First Look: Efes – Turkish Style Street Food

When Kemal Şahin took over Efes Restaurant last year, his objective was to provide authentic Turkish food. It’s no secret that Efes had been adrift for a couple of years as the previous owner, possibly overwhelmed by the business, was providing a not very enthralling product. Şahin saw an opportunity in this. There are a great many students, and regular citizens here from the middle East, from Turkey, and beyond who are craving a taste of home. Efes is now as authentic as one can get.

The secret is not such a secret, Şahin insists. Everything is made in-house, fresh, and spiced with a particular sensitivity to the correct blending of spices. The meat is all hormone-free, and procured from the Halal butcher in Quadra Village. The falafels contain no gluten, no powder. They too are ground fresh in house. People vote with their feet. Business has doubled since Şahin took over the kitchen. On the day I came, a large pot kuru fasulye, a traditional bean dish, was brewing in the back as a special request for a large party of homesick Turkish exchange students.

Efes kebab dinner

Efes kebab dinner

Ostensibly, Efes serves Turkish street food: kebabs, donair wraps, and falafel wraps. The donair is not quite like anything else that you can find in the city. The chicken meat that goes inside is not made from a paste, as it is in other places. The flavour is an authentic Turkish style, and not the Halifax style. The kebabs, meanwhile, are quite extraordinary. They are roasted over the grill, fresh each time, on long sword like skewers specially brought over from Turkey.

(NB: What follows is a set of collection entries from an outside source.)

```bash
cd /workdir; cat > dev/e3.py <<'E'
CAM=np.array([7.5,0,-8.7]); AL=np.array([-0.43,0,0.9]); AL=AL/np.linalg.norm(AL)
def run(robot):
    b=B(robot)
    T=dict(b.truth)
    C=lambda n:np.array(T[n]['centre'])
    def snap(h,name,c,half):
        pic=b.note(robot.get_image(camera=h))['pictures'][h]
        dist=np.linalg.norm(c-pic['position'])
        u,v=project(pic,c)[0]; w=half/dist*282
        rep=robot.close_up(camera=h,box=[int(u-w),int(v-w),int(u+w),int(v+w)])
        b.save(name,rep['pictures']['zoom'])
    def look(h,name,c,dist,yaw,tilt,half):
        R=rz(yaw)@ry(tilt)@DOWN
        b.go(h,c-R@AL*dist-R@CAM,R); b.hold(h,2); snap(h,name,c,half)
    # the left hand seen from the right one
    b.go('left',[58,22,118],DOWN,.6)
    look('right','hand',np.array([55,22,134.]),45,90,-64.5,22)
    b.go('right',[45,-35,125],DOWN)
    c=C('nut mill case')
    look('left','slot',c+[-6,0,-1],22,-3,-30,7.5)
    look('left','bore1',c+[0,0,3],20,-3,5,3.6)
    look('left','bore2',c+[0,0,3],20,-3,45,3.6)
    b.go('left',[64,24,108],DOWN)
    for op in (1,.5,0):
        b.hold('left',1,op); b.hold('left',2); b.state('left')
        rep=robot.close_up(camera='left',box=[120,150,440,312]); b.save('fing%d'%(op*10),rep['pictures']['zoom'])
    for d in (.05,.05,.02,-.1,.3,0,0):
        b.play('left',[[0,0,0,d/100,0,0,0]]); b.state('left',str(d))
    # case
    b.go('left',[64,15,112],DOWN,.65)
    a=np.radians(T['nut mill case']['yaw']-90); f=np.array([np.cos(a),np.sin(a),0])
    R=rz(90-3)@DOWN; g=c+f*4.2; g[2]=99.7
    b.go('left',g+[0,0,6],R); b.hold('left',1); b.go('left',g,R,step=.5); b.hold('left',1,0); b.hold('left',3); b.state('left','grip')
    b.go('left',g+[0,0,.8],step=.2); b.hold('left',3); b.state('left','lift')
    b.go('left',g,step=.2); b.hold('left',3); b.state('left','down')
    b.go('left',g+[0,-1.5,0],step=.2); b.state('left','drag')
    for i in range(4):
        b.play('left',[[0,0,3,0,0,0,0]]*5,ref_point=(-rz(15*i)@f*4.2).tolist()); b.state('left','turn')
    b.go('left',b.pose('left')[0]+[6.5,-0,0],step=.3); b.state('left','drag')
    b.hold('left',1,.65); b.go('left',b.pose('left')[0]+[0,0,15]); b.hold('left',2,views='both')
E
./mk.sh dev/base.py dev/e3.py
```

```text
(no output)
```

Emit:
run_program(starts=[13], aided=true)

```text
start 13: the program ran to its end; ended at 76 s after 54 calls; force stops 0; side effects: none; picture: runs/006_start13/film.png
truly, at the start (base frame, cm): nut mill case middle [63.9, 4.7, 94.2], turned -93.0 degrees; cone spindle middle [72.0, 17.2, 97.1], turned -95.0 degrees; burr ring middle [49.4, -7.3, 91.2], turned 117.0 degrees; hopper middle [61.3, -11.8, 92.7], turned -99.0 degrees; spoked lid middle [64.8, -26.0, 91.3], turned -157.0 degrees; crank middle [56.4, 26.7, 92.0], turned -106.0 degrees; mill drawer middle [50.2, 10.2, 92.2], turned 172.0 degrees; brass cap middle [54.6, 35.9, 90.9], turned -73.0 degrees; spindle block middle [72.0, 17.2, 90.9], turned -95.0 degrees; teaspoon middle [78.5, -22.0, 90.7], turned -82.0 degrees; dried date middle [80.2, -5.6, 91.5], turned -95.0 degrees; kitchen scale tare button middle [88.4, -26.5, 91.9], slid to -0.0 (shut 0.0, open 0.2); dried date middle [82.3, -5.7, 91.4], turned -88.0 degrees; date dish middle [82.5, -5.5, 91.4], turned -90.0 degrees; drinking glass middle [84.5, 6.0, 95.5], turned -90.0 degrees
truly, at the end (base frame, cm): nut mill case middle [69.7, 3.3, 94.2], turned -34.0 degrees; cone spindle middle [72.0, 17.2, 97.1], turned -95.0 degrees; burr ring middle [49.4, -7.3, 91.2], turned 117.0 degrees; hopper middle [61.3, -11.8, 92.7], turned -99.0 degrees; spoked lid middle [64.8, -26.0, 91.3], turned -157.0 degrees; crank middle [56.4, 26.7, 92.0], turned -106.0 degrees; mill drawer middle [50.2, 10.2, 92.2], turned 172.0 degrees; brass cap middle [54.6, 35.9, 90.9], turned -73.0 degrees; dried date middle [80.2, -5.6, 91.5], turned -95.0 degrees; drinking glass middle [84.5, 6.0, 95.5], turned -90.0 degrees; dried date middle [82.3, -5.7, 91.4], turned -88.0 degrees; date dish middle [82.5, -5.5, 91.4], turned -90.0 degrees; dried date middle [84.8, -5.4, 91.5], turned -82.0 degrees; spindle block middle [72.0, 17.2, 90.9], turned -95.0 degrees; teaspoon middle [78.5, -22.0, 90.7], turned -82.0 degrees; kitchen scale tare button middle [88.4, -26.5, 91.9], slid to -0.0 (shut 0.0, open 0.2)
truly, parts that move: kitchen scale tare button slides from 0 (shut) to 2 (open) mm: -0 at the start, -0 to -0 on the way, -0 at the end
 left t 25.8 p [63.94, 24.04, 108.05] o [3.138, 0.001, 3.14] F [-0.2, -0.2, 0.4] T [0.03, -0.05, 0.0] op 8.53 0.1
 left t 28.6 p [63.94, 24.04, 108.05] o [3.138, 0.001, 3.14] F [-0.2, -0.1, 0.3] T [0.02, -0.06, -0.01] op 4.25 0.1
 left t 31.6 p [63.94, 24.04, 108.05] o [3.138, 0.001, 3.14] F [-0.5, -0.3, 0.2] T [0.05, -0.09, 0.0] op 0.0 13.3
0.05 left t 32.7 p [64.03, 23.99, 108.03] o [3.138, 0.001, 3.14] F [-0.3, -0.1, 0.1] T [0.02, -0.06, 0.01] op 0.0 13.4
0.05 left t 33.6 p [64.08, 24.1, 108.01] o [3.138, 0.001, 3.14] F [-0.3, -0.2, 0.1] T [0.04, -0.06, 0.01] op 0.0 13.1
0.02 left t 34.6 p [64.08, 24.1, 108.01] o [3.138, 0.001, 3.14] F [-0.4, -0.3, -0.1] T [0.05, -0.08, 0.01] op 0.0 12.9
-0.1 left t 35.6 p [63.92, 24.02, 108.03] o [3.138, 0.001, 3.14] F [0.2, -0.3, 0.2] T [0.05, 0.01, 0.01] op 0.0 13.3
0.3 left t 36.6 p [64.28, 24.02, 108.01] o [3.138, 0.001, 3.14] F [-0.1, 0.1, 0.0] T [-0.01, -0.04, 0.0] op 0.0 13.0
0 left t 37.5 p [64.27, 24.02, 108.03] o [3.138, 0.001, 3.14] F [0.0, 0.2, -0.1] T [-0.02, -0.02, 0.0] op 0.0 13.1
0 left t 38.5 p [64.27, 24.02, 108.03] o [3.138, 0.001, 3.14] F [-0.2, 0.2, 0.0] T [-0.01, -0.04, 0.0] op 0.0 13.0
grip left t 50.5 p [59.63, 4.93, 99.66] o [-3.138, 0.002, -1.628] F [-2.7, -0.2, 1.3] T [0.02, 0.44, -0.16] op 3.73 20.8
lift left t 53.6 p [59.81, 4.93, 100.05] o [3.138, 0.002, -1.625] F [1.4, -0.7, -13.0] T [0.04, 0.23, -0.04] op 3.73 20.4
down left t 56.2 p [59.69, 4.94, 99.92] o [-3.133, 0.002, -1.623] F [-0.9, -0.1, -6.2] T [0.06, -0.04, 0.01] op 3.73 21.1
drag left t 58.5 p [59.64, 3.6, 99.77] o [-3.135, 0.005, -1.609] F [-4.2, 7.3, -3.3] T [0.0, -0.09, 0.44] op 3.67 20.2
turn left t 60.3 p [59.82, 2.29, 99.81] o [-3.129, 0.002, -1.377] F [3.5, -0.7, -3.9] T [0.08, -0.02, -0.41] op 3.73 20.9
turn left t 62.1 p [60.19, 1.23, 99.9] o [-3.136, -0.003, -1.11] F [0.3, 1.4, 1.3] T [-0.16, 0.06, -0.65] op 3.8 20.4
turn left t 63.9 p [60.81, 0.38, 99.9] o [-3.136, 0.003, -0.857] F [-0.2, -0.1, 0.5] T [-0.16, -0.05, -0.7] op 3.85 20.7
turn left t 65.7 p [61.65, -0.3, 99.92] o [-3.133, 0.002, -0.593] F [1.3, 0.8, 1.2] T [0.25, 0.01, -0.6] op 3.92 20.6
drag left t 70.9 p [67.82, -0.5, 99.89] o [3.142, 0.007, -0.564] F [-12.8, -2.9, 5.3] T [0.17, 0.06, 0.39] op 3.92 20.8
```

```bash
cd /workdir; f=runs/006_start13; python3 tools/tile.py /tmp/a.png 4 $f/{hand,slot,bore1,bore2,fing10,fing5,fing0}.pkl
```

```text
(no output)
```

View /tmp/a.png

Also available are Turkish coffee and tea. Young Turkish girls have apparently been coming in, as is the tradition, to discover their fortunes in the upended bottoms of their coffee grounds, as they seep onto the saucers. Şahin wants people to linger at his restaurant. The point here is not to eat a fast meal and to get out (although one is always free to do that, as the service is exceptionally fast) but to hang out, feel comfortable, soak in the geniality of the people running the place. It is a pleasant, and different, place to stop in for a coffee or tea, or even an ayran (the kefir-like yogurt beverage Turks use to aid digestion).

efes.2

Efes rice pudding

 

Some of the best deals in the place are the delicious housemade desserts, double baked rice pudding and baklava, and the $5 bowl of donair and rice. The bowl is cheap and quite filling and satisfying. Given Efes’ proximity to the movie theatre, it is quite a good grab-it-to-go special for people who want to eat before they plop down in front of the silver screen. I understand that Efes is working up a partnership for a discount card with the theatre, too, so if you ask them they will likely tell you more.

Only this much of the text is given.